M. Belani a jugé aussi «impératif de revenir aux paramètres originaux du règlement politique, si la communauté internationale souhaite réellement une relance effective et sérieuse des négociations directes, de bonne foi, et sans conditions préalables, entre les deux parties au conflit». Et de poursuivre: «Dans l'élaboration de sa prochaine résolution sur la question, que nous espérons plus équilibrée, et afin de ne pas donner un mauvais signal aux deux parties au conflit, en l'occurrence le Front Polisario et le Royaume du Maroc, le Conseil de sécurité est appelé à tenir compte de la nouvelle réalité sur le terrain en raison, notamment de la reprise des hostilités suite à la violation flagrante par les forces d'occupation marocaines des accords militaires signés par les deux parties et endossés par ce même Conseil de sécurité».

Pour le diplomate, «les risques d'escalade menaçant la sécurité et la stabilité de toute la région, ne sont malheureusement pas à exclure et le retour au cessez-le-feu demeure, comme annoncé par le Front Polisario, tributaire entre autres, du retrait des forces marocaines d'occupation de la zone tampon d'El-Guerguerat et du retour obligé aux négociations directes entre les deux parties comme voie unique et incontournable pour parvenir à un règlement juste et pacifique du conflit du Sahara occidental conformément à la légalité internationale».

M. Belani, a en outre précisé que «le format dit de +tables rondes+ n'est plus à l'ordre du jour». «Cette option est désormais obsolète compte tenu de l'instrumentalisation éhontée par la partie marocaine de la participation de l'Algérie aux précédentes tables rondes pour présenter fallacieusement notre pays comme étant partie à un conflit +régional+ (sic), alors que toutes les résolutions du Conseil de sécurité identifient, nommément et de manière explicite, les deux parties au conflit. L'Algérie tout comme la Mauritanie ont le statut, reconnu par les Nations Unies, de pays voisins observateurs du processus de règlement du conflit», a-t-il rappelé.

Et afin de permettre le lancement d'un processus politique sérieux et crédible, sous les auspices des Nations Unies et avec les bons offices du nouvel envoyé personnel, M. Staffan de Mistura, M. Belani a jugé «primordial, au préalable, de ménager les conditions sérieuses et nécessaires à l'arrêt des hostilités, en commençant par forcer la puissance occupante à revenir au statu quo ante le 13 novembre 2020, date de la rupture brutale du cessez-le-feu par l'armée d'occupation marocaine et l'occupation illégale de la zone tampon d'El-Guerguerat en violation flagrante des accords contraignants souscrits par les deux parties».

D'ailleurs, le secrétaire général des Nations unies, Antonio Guterres a souligné, avec force, dans son dernier rapport que «le statut de la zone tampon en tant que zone démilitarisée, demeure la clé de voute de toute solution pacifique dans la région et qu'il avait exhorté, en date du 19 novembre, le monarque marocain à revenir au statu quo ante», a rappelé l'envoyé spécial.

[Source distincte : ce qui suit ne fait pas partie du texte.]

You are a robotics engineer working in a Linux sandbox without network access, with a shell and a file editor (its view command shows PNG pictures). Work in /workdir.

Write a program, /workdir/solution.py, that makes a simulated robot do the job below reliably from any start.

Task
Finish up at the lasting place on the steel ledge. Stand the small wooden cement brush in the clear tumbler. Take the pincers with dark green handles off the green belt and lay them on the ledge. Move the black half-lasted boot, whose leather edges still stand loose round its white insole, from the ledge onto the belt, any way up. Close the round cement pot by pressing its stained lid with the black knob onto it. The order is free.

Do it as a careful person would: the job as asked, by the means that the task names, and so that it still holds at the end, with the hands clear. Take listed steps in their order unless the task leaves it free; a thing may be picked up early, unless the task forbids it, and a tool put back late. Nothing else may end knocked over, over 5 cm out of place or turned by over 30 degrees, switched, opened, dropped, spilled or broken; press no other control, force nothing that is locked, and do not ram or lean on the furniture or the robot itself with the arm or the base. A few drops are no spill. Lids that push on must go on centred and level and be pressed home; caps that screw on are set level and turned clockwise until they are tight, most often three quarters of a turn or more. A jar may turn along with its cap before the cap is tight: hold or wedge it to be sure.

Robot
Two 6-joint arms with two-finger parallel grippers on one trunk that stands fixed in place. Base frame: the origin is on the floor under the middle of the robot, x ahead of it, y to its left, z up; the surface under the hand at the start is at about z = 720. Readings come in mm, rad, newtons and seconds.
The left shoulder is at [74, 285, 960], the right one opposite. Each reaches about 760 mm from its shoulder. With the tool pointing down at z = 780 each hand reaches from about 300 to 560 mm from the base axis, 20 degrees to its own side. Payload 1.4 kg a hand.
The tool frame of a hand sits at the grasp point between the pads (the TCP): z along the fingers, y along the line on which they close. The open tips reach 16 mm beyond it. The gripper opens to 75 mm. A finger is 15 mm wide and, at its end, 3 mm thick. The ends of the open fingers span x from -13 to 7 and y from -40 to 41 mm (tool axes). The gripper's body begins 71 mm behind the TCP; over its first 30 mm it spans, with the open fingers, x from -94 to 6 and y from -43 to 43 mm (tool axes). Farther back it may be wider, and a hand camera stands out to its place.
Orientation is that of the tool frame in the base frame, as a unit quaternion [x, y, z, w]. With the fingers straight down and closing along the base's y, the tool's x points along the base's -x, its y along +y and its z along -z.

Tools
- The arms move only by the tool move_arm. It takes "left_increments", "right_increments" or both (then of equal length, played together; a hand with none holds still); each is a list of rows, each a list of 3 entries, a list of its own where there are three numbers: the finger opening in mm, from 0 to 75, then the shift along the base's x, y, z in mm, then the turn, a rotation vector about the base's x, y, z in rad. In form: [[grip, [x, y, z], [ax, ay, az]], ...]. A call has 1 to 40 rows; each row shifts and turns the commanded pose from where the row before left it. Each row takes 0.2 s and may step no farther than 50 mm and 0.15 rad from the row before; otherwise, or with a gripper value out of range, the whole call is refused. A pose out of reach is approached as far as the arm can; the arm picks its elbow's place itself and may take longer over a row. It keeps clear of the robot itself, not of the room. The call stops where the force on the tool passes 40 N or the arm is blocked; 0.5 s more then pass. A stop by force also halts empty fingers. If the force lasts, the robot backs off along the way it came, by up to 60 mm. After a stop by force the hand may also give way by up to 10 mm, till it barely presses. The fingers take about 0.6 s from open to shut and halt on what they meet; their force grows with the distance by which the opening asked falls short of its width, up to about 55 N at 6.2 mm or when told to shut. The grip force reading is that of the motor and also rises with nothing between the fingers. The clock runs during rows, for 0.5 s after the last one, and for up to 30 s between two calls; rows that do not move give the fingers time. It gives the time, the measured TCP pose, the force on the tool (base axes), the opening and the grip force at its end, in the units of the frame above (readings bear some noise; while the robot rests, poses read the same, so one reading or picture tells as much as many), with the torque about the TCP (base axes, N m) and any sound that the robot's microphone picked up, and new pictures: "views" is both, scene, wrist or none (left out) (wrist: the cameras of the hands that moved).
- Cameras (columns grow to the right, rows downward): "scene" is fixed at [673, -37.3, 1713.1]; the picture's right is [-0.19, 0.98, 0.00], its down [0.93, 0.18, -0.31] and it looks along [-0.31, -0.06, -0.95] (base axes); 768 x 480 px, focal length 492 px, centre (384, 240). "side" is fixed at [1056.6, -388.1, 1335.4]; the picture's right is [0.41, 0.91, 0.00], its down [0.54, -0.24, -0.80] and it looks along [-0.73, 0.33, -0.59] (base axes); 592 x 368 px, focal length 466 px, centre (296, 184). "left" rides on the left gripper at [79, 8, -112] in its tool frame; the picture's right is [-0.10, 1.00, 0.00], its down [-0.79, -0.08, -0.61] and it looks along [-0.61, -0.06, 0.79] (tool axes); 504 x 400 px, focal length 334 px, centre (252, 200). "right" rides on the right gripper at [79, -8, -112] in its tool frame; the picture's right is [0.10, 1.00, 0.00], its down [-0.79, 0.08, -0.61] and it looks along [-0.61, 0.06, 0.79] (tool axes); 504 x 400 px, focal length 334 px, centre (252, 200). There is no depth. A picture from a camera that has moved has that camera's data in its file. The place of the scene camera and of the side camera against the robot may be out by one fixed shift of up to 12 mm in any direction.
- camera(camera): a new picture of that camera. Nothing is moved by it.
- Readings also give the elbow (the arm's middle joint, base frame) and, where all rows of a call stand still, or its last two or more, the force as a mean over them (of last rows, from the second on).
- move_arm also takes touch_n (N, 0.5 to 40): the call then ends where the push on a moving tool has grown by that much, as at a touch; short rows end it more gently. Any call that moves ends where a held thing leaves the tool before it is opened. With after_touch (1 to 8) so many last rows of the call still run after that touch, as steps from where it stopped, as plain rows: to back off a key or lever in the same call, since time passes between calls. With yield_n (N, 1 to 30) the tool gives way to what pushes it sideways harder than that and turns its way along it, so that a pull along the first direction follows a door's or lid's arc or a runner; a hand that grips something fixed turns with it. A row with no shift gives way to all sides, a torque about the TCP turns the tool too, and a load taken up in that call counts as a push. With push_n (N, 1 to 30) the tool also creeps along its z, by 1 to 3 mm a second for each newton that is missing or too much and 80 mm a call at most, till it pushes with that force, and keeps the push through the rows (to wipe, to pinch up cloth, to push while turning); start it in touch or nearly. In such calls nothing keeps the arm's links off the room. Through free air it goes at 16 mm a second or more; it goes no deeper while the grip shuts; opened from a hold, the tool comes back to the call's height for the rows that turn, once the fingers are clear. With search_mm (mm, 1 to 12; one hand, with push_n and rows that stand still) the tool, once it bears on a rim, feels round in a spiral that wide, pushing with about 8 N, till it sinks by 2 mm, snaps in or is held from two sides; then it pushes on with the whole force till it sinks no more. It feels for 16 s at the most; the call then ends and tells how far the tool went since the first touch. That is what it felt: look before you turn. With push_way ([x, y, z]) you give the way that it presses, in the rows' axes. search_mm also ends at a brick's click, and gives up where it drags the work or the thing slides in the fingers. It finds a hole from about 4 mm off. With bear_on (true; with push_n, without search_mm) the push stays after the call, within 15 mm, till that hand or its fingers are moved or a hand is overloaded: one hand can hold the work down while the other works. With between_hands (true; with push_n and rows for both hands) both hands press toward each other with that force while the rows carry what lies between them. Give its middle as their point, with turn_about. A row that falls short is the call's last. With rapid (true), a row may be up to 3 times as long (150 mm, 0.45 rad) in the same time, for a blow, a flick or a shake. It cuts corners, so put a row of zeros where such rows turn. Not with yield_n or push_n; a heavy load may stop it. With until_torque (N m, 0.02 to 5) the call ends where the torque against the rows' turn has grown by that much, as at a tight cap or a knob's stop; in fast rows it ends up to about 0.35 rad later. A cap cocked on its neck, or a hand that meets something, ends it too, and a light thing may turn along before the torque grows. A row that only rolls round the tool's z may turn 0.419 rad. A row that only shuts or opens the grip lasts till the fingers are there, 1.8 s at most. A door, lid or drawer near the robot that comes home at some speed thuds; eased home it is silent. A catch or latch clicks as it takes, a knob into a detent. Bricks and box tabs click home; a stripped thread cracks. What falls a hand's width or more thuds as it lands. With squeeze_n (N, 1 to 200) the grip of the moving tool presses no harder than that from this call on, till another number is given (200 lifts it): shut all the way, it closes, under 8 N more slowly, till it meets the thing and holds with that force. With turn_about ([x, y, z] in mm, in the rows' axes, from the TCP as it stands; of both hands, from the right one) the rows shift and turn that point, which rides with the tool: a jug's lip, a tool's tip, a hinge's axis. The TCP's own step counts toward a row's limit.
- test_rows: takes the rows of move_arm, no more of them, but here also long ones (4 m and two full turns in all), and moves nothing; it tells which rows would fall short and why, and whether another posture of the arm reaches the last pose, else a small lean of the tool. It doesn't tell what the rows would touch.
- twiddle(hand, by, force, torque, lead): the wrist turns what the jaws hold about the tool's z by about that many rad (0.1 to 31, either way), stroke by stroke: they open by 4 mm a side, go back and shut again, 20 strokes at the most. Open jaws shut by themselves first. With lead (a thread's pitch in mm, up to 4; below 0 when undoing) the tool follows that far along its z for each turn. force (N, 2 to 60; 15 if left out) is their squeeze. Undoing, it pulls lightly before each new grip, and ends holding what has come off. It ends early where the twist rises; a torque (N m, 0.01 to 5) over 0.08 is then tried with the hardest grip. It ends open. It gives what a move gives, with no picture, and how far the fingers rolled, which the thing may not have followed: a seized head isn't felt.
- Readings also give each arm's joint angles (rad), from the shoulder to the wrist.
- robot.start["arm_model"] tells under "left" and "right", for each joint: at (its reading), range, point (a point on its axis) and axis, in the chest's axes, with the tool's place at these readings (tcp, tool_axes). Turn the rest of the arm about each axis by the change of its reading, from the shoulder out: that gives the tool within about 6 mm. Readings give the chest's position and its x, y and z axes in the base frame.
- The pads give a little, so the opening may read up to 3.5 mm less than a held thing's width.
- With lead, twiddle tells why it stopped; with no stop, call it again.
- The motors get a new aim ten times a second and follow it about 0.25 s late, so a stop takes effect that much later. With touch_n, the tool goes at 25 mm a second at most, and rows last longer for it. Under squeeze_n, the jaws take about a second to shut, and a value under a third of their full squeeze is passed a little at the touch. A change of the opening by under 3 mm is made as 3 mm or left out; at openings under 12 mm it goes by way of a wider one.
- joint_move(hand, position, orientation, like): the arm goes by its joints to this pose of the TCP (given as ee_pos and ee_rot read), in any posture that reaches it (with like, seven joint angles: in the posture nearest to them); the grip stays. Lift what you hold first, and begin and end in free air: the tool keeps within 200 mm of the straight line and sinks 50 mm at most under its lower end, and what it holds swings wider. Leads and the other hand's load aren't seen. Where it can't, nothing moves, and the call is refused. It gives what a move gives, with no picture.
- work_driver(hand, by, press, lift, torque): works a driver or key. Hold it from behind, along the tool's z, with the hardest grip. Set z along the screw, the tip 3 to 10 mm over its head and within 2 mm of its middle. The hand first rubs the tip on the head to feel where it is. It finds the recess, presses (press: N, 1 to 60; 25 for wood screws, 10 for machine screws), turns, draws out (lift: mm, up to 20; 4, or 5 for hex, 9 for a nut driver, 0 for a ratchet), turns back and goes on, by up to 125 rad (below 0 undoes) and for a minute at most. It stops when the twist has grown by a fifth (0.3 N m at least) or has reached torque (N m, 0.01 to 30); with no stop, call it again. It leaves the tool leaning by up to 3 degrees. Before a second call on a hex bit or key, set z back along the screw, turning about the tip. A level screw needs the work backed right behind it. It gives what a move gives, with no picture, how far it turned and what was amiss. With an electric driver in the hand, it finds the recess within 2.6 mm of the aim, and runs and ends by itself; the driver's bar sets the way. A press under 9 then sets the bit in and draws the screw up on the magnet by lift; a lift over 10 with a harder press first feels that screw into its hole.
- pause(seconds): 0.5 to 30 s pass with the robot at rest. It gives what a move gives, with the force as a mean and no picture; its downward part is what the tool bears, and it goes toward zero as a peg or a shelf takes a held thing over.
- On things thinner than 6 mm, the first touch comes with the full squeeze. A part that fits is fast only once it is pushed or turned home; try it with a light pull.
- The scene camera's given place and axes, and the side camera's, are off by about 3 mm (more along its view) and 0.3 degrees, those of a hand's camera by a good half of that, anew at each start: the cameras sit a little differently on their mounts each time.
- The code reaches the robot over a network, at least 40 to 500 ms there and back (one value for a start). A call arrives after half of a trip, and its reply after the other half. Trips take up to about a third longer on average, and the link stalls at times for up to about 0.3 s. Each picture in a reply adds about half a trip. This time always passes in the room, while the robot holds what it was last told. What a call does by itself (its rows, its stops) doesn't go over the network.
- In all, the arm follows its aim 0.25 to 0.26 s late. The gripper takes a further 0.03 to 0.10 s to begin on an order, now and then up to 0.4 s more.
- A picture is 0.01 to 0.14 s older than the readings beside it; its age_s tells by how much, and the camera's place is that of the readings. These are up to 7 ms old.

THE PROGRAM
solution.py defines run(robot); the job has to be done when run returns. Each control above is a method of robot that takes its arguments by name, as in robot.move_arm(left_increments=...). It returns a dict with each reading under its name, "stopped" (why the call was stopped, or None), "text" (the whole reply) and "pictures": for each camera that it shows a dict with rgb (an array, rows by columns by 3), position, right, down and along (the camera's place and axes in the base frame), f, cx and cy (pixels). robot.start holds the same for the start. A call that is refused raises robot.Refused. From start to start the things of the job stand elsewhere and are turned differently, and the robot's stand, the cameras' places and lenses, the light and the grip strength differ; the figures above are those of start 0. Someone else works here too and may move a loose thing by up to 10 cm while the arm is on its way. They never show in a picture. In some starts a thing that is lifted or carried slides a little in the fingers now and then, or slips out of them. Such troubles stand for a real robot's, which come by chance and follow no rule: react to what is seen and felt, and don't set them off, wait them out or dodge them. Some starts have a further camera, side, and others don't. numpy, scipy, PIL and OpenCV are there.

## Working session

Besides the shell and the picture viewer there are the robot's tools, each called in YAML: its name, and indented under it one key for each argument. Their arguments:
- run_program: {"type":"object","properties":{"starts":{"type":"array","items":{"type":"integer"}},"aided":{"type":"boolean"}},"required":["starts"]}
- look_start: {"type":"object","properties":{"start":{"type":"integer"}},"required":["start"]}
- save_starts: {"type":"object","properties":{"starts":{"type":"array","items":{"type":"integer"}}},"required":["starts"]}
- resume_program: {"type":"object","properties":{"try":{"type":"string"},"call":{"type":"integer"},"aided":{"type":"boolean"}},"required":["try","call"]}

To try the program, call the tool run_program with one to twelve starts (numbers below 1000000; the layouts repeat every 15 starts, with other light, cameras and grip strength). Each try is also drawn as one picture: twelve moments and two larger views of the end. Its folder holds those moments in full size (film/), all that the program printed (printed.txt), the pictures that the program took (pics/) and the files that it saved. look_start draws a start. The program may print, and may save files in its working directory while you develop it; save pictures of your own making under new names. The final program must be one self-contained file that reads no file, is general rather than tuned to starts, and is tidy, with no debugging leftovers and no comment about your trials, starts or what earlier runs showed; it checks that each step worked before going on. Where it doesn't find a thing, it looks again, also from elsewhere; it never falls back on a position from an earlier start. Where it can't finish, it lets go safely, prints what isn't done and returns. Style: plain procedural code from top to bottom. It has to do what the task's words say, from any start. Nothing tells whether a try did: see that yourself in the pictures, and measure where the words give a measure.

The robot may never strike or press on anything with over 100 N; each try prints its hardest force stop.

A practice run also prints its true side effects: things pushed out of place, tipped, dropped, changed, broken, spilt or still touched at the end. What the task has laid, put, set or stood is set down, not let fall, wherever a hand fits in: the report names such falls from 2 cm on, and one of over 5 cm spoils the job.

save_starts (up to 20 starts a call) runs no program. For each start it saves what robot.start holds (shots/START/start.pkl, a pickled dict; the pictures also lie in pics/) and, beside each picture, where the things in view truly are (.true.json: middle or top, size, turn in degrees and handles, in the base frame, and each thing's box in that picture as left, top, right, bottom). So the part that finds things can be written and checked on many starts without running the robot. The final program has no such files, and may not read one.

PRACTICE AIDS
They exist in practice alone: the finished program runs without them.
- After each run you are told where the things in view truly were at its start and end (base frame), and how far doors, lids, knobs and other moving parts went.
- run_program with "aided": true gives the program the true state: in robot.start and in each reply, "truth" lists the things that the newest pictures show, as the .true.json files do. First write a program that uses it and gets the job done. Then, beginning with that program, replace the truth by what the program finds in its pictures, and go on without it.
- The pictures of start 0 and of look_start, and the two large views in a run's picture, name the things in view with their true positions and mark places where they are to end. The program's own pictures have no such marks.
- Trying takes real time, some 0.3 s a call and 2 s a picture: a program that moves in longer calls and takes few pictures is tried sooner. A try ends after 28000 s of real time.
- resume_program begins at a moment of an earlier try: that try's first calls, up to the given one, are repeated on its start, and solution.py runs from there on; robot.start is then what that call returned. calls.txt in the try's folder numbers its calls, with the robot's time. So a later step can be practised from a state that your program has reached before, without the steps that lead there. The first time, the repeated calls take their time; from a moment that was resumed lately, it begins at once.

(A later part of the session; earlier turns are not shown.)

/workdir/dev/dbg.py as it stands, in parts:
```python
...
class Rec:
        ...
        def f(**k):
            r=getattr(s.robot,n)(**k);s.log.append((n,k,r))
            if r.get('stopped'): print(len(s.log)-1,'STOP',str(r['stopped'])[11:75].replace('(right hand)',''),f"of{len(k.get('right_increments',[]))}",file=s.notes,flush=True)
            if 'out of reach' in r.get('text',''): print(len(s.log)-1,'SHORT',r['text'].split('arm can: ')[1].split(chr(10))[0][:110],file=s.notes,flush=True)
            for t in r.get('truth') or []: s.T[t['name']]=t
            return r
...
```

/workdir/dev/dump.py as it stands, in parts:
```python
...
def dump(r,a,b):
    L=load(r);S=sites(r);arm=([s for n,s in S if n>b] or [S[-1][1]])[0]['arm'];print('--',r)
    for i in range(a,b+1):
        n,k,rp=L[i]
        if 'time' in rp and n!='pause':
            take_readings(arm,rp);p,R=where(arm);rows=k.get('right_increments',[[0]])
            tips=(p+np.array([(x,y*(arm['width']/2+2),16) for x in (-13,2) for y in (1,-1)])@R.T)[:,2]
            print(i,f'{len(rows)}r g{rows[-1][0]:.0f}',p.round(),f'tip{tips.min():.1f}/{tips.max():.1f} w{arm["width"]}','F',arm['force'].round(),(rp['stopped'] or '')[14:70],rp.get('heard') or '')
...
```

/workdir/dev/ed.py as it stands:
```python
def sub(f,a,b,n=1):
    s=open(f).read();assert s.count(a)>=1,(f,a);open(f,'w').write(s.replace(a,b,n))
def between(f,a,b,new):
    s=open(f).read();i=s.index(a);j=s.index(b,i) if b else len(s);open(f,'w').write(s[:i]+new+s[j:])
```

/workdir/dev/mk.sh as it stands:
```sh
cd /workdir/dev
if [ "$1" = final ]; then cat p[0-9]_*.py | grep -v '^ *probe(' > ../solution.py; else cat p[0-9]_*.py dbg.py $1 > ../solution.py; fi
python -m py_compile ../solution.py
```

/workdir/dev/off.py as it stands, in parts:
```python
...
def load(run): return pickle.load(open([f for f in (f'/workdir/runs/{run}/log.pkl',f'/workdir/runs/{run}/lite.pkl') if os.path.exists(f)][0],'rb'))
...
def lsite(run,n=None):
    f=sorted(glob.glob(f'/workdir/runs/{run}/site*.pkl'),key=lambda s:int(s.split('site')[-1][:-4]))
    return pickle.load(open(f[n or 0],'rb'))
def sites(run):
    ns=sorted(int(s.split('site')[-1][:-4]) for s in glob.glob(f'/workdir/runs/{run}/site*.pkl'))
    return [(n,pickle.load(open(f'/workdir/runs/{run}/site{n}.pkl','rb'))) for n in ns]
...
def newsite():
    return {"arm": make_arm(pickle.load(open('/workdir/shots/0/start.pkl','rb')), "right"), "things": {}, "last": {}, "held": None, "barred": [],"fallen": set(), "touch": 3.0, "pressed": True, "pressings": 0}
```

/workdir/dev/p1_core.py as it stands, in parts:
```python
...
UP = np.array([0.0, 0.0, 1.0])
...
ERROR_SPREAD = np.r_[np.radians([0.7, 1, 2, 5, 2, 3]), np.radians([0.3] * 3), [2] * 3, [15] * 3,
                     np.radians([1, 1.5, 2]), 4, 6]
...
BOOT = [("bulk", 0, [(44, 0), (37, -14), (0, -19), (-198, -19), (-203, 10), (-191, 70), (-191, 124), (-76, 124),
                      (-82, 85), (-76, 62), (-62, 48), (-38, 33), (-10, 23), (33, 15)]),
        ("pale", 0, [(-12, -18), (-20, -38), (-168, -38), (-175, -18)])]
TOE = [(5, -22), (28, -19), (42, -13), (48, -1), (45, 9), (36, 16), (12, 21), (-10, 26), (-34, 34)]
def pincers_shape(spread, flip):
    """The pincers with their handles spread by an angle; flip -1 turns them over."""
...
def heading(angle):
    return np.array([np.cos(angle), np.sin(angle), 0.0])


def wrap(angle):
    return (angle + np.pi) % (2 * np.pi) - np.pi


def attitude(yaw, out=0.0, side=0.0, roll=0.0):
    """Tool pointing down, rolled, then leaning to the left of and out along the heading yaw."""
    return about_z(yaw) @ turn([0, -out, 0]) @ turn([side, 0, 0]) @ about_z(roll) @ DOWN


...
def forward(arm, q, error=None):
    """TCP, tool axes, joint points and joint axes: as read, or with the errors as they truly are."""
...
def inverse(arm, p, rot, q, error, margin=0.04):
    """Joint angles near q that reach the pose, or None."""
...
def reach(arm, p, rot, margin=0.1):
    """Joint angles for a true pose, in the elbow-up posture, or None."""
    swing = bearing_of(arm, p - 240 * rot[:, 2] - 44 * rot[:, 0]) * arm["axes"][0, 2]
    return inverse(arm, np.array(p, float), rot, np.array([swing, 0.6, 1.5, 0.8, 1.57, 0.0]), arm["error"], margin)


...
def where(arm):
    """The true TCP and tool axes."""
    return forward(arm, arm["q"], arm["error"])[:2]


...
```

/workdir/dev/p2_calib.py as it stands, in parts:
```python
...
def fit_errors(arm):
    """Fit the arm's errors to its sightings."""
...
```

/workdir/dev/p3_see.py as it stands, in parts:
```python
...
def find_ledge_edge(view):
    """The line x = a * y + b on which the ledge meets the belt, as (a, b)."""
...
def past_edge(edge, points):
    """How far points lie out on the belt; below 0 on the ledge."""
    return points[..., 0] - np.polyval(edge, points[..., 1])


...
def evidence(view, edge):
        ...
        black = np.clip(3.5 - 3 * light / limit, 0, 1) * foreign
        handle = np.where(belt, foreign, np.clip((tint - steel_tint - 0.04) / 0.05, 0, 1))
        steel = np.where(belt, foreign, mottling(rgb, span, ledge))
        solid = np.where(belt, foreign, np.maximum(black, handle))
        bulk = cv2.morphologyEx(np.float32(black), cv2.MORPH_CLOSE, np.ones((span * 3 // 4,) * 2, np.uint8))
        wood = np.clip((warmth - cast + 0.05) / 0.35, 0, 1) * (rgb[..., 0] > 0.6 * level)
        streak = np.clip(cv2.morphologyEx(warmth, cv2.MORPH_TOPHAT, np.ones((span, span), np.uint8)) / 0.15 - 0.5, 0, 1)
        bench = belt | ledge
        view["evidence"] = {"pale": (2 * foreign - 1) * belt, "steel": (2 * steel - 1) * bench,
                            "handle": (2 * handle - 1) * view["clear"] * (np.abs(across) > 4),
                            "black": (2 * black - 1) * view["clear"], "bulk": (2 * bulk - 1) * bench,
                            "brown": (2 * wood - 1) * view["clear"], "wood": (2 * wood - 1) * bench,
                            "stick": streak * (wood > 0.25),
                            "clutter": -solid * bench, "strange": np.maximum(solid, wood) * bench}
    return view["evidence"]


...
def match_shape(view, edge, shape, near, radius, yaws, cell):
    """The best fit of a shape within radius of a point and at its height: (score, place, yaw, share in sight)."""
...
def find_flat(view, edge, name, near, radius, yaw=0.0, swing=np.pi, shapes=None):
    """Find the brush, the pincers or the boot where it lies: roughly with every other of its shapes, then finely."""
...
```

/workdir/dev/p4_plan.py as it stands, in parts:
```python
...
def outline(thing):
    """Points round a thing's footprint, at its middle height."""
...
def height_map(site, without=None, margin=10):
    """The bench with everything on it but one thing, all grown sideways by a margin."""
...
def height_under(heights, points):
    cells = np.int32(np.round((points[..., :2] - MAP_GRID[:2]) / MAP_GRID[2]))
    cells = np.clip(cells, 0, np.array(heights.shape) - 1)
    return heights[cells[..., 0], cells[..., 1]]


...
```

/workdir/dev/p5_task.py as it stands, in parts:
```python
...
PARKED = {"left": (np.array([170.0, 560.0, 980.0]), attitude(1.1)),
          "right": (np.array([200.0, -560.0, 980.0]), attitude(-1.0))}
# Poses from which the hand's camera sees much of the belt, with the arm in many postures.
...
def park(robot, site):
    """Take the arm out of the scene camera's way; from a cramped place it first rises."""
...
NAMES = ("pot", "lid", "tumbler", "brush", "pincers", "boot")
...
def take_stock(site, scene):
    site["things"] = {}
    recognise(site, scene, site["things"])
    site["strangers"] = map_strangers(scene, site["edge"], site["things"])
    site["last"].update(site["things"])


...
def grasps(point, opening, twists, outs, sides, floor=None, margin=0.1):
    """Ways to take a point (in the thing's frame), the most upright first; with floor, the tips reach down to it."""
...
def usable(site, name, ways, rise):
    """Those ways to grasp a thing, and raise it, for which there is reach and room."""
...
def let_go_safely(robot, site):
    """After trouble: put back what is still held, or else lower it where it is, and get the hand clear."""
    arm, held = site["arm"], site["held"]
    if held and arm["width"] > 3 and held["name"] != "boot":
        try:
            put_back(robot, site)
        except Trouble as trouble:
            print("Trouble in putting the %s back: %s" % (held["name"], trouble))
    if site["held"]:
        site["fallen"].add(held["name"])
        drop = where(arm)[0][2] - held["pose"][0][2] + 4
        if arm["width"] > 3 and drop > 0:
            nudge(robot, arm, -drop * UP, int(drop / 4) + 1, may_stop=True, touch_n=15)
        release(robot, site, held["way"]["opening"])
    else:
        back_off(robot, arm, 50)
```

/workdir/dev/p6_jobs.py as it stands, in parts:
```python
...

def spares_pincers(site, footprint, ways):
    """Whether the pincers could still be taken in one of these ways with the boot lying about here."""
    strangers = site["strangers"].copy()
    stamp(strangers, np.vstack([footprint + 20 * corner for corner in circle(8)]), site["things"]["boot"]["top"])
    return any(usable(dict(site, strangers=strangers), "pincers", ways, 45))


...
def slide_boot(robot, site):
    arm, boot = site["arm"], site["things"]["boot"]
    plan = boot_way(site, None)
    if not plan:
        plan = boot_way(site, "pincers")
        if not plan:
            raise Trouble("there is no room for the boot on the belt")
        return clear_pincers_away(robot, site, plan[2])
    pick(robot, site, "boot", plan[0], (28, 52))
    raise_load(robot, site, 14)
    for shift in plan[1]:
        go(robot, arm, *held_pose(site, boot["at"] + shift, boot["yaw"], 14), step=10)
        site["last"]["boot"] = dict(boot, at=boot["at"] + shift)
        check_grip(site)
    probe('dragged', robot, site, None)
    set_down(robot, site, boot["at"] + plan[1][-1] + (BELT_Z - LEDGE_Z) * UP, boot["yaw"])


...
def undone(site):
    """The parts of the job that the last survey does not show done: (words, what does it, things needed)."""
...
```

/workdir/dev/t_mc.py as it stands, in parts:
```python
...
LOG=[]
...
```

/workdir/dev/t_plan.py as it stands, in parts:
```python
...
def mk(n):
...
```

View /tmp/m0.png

M. Belani a en outre tenu à préciser que «la volonté illusoire de vouloir imposer la prétendue prééminence thèse de l'autonomie est vouée à l'échec et le Maroc portera l'entière responsabilité de la dégradation de la situation dans la région, car il n'honore pas sa signature lui, dont le défunt roi s'était engagé à soutenir une solution juste et définitive du conflit du Sahara occidental à travers un referendum d'autodétermination régulier et libre se déroulant dans la sincérité la plus totale et sans aucune contrainte».

Par ailleurs, le fait que la RASD et le royaume du Maroc sont tous deux membres de l'Union africaine, est un paramètre substantiel que le nouvel envoyé personnel du Secrétaire général pourrait mettre à profit pour permettre à l'organisation panafricaine de jouer un rôle de facilitateur pour la tenue de pourparlers directs et francs, sans aucune condition préalable, entre ses deux Etats membres sur la base des principes consacrés par l'Acte constitutif africain et ratifiés par le royaume du Maroc (intangibilité des frontières, règlement pacifique des différends..)», a estimé M. Belani.

D'autant plus que le Sommet du Conseil de Paix et de Sécurité de l'UA avait incité, en mars 2021, les deux Etats membres, le Royaume du Maroc et la RASD à «engager des négociations directes et franches et sans aucune condition préalable», a encore rappelé le diplomate.